Vebrekotuzumab ± Anti-PD-1 in Pretreated Advanced ESCC

Inclusion Criteria16

• Willing to voluntarily sign the informed consent form and comply with the protocol requirements.
• Age ≥18 years on the day of signing the informed consent form, regardless of gender.
• Life expectancy ≥12 weeks.
• Patients with histologically confirmed advanced recurrent or metastatic esophageal squamous cell carcinoma (ESCC) and immunohistochemistry (IHC) confirmed positive epidermal growth factor receptor (EGFR) expression (IHC 1+, 2+, or 3+).
• Have experienced disease progression or intolerability after receiving at least one prior line of systemic therapy, which must have included an immune checkpoint inhibitor (e.g., anti-PD-1/PD-L1 antibody).
• The patient must be able to provide a tumor tissue sample (paraffin block, paraffin-embedded sections, or fresh tissue sections) from the primary or metastatic site for pathological testing. Archived tumor tissue from the most recent treatment should be used. If archived tissue is unavailable, a new biopsy must be performed.
• Must have radiographic evidence of disease progression confirmed by the investigator during or after the last treatment regimen. At baseline, there must be at least one measurable extracranial lesion per RECIST 1.1 criteria (longest diameter ≥10 mm on CT scan, or for lymph nodes, short axis ≥15 mm). The measurable lesion should not have been previously irradiated, unless it is within a prior radiation field or was previously treated locally and has documented progression.
• All adverse events (AEs) from prior anti-tumor therapy have resolved to ≤ Grade 1 per the National Cancer Institute Common Terminology Criteria for Adverse Events (NCI CTCAE) Version 5.0 (except for alopecia, non-clinically significant or asymptomatic laboratory abnormalities).
• Eastern Cooperative Oncology Group (ECOG) Performance Status of 0 or 1 within 7 days prior to the first dose.
• No serious cardiac dysfunction, with left ventricular ejection fraction (LVEF) ≥50% confirmed by echocardiography or MUGA scan within 28 days prior to the first dose.
• Adequate organ function within 7 days prior to the first dose, as defined by:
• Bone marrow: Absolute neutrophil count (ANC) ≥1.5 × 10⁹/L; platelet count ≥100 × 10⁹/L; hemoglobin ≥90 g/L. Patient must not have received any blood transfusion or blood component therapy within 14 days prior to the first dose, nor any biologic response modifiers (e.g., G-CSF, erythropoietin) within 7 days prior to the first dose.
• Liver: For patients without liver metastases: total bilirubin (TBIL) ≤1.5 × upper limit of normal (ULN); alanine aminotransferase (ALT) and aspartate aminotransferase (AST) ≤2.5 × ULN. For patients with liver metastases: TBIL ≤1.5 × ULN; ALT and AST ≤5 × ULN.
• Kidney: Serum creatinine (Cr) ≤1.5 × ULN, or calculated creatinine clearance (Cockcroft-Gault formula) ≥50 mL/min.

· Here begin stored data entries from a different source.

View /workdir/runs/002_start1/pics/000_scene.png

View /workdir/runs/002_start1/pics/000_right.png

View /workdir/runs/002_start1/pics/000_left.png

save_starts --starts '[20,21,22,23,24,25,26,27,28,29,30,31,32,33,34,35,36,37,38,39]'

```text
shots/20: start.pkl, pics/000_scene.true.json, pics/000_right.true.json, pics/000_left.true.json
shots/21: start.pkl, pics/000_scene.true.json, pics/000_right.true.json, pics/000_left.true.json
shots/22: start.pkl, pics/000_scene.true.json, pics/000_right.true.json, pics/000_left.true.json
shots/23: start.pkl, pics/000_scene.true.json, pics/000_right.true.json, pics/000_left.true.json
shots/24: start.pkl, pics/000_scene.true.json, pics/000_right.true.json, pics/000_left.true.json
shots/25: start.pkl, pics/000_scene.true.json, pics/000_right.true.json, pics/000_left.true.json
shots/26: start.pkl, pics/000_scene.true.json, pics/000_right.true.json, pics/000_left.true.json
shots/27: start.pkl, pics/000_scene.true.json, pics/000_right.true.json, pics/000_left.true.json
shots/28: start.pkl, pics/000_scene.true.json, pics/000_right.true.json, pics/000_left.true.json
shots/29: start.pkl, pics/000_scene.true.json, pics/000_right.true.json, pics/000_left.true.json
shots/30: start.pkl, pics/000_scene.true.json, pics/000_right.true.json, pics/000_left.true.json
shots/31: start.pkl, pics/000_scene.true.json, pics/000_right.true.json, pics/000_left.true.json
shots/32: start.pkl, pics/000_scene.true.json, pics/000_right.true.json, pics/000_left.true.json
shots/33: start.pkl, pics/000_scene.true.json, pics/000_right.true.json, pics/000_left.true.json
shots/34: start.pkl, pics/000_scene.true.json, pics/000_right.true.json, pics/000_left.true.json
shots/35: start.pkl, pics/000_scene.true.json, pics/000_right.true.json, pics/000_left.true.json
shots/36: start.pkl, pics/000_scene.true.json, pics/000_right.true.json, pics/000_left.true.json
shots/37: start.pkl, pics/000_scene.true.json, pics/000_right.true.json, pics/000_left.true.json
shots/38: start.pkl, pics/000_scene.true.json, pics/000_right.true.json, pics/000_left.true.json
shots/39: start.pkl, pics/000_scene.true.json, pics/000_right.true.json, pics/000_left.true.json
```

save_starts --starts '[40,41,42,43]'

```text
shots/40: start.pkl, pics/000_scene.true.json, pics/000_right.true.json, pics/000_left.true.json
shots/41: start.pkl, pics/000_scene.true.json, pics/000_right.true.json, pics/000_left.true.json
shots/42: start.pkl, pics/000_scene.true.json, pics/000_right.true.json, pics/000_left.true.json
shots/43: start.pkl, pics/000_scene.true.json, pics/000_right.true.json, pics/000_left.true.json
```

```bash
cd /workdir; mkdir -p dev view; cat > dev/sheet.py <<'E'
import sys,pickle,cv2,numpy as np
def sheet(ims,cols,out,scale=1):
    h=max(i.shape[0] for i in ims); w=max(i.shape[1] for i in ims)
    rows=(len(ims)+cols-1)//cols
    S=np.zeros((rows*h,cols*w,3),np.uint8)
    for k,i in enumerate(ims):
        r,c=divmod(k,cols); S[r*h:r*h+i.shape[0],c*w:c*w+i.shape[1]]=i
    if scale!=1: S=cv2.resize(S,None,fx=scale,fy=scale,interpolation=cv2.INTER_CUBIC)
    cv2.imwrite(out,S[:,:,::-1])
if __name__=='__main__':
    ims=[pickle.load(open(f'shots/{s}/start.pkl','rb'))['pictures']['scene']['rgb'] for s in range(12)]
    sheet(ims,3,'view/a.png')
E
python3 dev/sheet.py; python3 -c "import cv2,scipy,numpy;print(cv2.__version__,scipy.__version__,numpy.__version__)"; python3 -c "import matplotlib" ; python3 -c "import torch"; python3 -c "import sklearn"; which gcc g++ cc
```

• Coagulation: International normalized ratio (INR) ≤1.5 × ULN and activated partial thromboplastin time (aPTT) ≤1.5 × ULN (unless the patient is receiving therapeutic anticoagulation).
• Male patients with reproductive potential and female patients of childbearing potential must be willing to use effective contraception from signing the ICF until 6 months after the last dose of the study drug. Women of childbearing potential include premenopausal women and women within 2 years of menopause onset. A negative serum pregnancy test result must be confirmed for women of childbearing potential within ≤7 days prior to the first study drug dose.